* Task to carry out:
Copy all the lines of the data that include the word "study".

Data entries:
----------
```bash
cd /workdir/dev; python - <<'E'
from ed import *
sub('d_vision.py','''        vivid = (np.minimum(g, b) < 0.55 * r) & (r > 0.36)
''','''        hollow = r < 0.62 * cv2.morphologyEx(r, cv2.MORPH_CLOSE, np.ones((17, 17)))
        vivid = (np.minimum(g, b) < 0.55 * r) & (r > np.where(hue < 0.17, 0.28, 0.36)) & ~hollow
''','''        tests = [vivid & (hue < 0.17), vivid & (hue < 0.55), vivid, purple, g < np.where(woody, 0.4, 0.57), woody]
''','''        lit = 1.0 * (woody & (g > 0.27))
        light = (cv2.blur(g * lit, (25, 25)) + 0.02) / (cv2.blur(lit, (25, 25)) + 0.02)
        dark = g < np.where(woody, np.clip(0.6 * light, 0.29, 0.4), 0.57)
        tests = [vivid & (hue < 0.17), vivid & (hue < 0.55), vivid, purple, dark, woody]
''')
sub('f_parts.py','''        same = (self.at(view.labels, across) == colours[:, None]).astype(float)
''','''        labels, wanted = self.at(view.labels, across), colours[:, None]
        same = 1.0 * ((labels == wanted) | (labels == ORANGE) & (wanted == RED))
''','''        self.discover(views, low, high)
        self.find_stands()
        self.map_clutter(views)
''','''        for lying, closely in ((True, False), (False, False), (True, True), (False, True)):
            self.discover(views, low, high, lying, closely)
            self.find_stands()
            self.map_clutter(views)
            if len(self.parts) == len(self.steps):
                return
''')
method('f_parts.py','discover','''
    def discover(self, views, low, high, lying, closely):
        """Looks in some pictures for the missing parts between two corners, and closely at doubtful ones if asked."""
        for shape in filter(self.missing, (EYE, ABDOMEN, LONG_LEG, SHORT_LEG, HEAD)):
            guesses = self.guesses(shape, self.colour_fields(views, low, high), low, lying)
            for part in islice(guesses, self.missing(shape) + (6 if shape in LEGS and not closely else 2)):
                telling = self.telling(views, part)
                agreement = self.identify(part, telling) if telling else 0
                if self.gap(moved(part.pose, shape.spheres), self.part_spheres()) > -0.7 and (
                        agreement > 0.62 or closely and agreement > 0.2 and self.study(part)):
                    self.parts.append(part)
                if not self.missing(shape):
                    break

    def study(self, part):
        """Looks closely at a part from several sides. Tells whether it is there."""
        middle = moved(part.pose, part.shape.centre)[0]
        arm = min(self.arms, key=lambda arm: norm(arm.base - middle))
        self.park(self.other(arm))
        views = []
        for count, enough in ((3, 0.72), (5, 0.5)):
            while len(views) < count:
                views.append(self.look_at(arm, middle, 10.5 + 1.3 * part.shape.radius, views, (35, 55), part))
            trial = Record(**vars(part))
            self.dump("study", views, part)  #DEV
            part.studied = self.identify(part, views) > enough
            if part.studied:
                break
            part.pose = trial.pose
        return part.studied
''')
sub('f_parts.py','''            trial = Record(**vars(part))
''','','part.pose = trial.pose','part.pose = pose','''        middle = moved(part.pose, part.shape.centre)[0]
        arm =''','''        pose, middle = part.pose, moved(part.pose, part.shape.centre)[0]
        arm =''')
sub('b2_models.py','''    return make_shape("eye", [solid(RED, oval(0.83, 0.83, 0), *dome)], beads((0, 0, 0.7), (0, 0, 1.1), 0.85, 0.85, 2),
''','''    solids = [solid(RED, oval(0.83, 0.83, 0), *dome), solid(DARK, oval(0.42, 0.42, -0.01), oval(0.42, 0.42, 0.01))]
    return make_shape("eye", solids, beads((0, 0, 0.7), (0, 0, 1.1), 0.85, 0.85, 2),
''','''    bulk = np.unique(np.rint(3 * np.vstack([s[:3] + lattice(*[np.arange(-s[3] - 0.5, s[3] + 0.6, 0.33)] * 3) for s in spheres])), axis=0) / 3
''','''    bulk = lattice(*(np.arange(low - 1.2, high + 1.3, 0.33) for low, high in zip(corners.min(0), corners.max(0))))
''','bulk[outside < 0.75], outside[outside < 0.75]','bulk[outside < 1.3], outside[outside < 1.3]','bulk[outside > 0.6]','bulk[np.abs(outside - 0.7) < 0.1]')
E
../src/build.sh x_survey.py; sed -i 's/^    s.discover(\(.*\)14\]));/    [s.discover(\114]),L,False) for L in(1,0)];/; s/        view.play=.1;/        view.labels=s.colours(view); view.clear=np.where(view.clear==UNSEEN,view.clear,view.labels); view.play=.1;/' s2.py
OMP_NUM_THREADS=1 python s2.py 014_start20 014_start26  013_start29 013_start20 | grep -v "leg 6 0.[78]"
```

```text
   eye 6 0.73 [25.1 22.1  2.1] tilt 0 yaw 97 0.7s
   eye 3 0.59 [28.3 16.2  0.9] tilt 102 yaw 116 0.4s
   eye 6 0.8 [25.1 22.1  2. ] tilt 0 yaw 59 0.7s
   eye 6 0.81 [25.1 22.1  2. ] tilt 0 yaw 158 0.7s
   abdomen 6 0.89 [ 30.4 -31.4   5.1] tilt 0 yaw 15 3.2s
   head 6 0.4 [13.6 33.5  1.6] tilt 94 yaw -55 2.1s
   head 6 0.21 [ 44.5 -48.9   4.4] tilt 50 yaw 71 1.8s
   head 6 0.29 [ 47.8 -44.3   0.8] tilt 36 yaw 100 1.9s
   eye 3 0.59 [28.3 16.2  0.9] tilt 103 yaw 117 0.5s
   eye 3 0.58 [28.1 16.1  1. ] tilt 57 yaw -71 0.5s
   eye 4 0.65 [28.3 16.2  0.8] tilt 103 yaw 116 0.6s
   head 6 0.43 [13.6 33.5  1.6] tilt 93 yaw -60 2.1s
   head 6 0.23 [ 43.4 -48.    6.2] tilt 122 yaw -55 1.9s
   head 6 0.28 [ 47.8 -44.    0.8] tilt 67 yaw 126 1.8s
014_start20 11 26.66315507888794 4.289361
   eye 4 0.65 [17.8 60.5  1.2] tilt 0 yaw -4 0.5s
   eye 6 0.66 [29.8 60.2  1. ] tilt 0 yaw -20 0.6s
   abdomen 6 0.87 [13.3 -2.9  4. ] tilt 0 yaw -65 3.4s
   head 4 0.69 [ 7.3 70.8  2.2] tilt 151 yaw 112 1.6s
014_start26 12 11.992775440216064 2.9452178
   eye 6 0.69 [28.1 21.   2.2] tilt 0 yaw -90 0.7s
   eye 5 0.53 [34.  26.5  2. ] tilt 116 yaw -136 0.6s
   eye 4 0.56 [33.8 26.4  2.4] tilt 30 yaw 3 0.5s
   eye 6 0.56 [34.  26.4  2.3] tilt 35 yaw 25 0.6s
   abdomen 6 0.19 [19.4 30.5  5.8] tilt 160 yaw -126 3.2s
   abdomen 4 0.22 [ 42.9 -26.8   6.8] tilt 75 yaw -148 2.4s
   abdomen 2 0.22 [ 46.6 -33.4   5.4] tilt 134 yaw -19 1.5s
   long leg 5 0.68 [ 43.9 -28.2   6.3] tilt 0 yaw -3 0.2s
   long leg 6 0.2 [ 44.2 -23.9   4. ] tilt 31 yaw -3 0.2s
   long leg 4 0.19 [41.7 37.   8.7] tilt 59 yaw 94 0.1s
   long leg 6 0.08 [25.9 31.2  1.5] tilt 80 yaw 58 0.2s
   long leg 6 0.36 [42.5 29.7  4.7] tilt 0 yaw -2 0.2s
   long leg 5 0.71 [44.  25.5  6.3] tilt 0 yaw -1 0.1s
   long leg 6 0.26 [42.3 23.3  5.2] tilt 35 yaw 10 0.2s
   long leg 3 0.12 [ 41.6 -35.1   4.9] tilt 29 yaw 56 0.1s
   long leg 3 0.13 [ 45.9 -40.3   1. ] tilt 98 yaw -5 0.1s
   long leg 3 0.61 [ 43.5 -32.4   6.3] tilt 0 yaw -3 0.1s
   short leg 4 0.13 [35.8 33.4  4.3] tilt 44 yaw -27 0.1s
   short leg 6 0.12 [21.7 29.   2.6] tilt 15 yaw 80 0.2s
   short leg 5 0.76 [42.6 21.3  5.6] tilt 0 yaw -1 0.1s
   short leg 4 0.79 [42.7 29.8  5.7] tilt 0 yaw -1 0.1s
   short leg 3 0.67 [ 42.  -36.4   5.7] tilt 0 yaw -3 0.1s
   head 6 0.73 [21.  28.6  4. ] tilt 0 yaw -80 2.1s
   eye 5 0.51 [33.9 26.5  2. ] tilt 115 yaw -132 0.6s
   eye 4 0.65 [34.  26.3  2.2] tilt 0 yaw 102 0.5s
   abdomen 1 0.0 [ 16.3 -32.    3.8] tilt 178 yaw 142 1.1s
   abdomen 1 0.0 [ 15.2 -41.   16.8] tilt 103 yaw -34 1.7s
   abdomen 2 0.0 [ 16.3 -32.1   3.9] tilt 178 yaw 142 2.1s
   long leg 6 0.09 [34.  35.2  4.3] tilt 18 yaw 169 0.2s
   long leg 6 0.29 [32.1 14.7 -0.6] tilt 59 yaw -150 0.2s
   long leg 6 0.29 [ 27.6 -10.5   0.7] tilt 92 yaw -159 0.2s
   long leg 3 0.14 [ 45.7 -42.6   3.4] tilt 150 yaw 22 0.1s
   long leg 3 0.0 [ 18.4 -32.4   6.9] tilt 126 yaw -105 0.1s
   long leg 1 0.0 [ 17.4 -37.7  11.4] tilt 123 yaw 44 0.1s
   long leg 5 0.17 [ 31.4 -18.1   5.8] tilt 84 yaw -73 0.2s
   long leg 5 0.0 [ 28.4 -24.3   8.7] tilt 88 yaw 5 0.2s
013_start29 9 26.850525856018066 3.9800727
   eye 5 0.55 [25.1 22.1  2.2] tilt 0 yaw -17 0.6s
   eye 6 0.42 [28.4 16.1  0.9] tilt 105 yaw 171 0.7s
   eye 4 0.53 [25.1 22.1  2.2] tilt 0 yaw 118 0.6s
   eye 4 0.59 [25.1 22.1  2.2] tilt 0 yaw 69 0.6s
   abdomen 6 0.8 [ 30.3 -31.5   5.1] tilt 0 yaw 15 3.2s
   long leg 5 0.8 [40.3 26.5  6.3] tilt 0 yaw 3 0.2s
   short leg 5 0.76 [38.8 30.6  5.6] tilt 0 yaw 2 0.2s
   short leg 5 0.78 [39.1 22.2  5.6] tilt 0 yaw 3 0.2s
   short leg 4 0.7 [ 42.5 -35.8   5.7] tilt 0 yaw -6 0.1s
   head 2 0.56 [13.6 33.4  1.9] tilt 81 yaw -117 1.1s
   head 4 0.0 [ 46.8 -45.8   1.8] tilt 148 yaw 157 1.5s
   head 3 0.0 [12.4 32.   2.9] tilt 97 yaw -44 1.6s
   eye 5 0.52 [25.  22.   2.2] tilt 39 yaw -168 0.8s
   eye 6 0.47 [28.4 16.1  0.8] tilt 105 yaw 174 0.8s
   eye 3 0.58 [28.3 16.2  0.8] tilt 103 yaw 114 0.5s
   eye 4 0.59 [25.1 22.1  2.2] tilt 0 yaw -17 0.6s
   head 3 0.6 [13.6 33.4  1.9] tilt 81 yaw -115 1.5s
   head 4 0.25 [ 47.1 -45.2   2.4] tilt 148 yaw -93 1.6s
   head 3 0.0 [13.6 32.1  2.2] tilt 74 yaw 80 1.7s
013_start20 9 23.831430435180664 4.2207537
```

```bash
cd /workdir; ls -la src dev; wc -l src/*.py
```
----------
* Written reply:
                        agreement > 0.62 or closely and agreement > 0.2 and self.study(part)):
    def study(self, part):
            self.dump("study", views, part)  #DEV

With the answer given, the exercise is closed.